Studie: Markt vernachlässigt Cyberverstöße

13.04.2023

Jeroen van Oerle, Portfoliomanager bei Lombard Odier Investment Managers / Foto: © Lombard Odier

Die meisten Anleger scheinen sich darüber einig zu sein, dass es wichtig ist, Cybersicherheitsrisiken in den Portfoliomanagementprozess einzubeziehen. Eine aktuelle statistische Untersuchung von LOIM zeigt jedoch, dass der Markt diesen Faktor bei der Bewertung von Vermögenswerten im Allgemeinen nicht in Betracht zieht. 

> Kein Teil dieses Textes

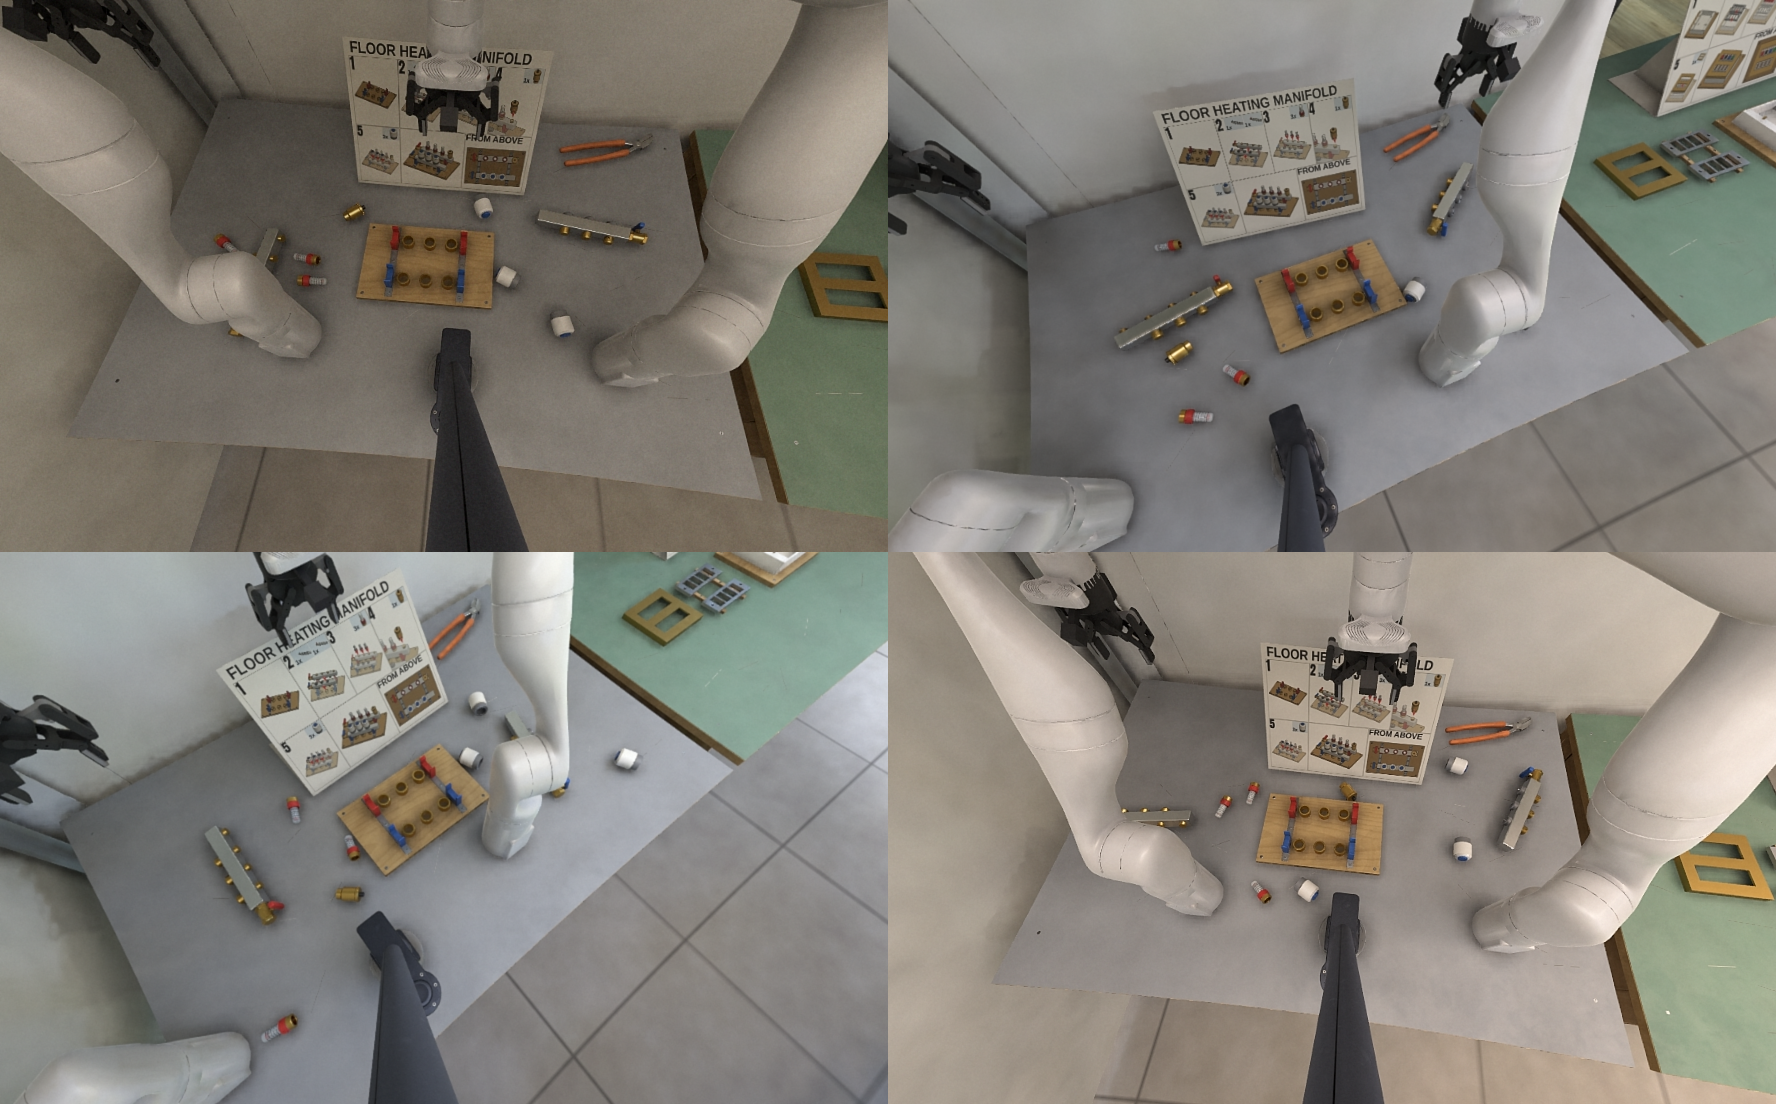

LOIM hat eine Analyse von Cybersicherheitsrisiken und deren Integration in die fundamentale Aktienanalyse anhand einer statistischen Studie über die Auswirkungen von Hacks auf eine Reihe börsennotierter FinTech-Unternehmen durchgeführt. Die Ergebnisse zeigen, dass Cybersecurity-Verstöße einen unbedeutenden Einfluss auf die Aktienkursrenditen der gehackten Unternehmen haben, was die Schlussfolgerung zulässt, dass der Markt Cyberverletzungen vernachlässigt. Dies steht im Gegensatz zu der weit verbreiteten Ansicht, dass Hacks die Aktienkurse stark beeinflussen, da größere Sicherheitsverletzungen zu Klagen von Opfern und Aufsichtsbehörden geführt haben. 

In einem zweiten Schritt wurden Tests durchgeführt, um festzustellen, ob diese Marktreaktion tatsächlich korrekt war, indem das Ausbleiben von Aktienkursbewegungen mit den Quartals- und Jahresberichten des gehackten Unternehmens verglichen wurden. Die gehacktenUnternehmen wiesen höhere Investitions- und Betriebskosten aus, die direkt darauf zurückzuführen sind, dass sie den durch den Angriff verursachten Betriebs- und Markenschaden wiederherstellen mussten, im Vergleich zu nicht angegriffenen Unternehmen, denen diese Kosten nicht entstanden sind. 

Über alle Benchmarks hinweg steigen die Investitionsausgaben für gehackte Unternehmen um 11 % bis 16 % und die Betriebskosten um 8 % bis 11 % im Vergleich zu nicht gehackten Unternehmen. Gleichzeitig versuchen Unternehmen, die negativen Auswirkungen einer Sicherheitsverletzung abzumildern, indem sie ihre VVG-Kosten deutlich erhöhen, um die schlechte Publicity zu kompensieren. Dies führt in den Quartalen nach einem Hack (und in den Jahresergebnissen) häufig zu einem Umsatzanstieg. Dies mag als positives Ergebnis erscheinen, aber es muss beachtet werden, dass der gleiche Umsatzanstieg mit geringeren Kosten hätte erzielt werden können, wenn es nicht zu einem Verstoß gekommen wäre (insbesondere weniger Capex und Opex). Die Auswirkungen von Sicherheitsverletzungen auf den Umsatz und die VVG-Kosten werden mit der Zeit immer deutlicher, wie die nachfolgenden Quartals- und Jahresergebnisse zeigen. 

Entscheidend ist, dass die Ergebnisse der Studie zeigen, dass Hackerangriffe mit Kosten verbunden sind, und dass diese Kosten auf dem Markt nicht angemessen berücksichtigt werden. Wir gehen davon aus, dass diese Auswirkungen - insbesondere im Bereich der Betriebskosten - mit dem Übergang zu SAAS weiter zunehmen werden. Darüber hinaus dürften auch regulatorische Bußgelder zu größeren einmaligen Kosten führen. 

Investoren können Cyberunsicherheiten nur schwer erkennen

Um diese Risiken in den Portfolios zu bewältigen, sollten Vermögensverwalter Informationen zur Cybersicherheit in ihre Anlageprozesse einbeziehen. Dies wird Hacks zwar nicht verhindern, aber es wird helfen, gut vorbereitete Unternehmen von anfälligen zu unterscheiden. Aus der Bewertungsperspektive sollten gehackte Unternehmen unter sonst gleichen Bedingungen mit einem Abschlag gegenüber ihren nicht gehackten Konkurrenten gehandelt werden, da die Kosten einer Sicherheitsverletzung höher sind.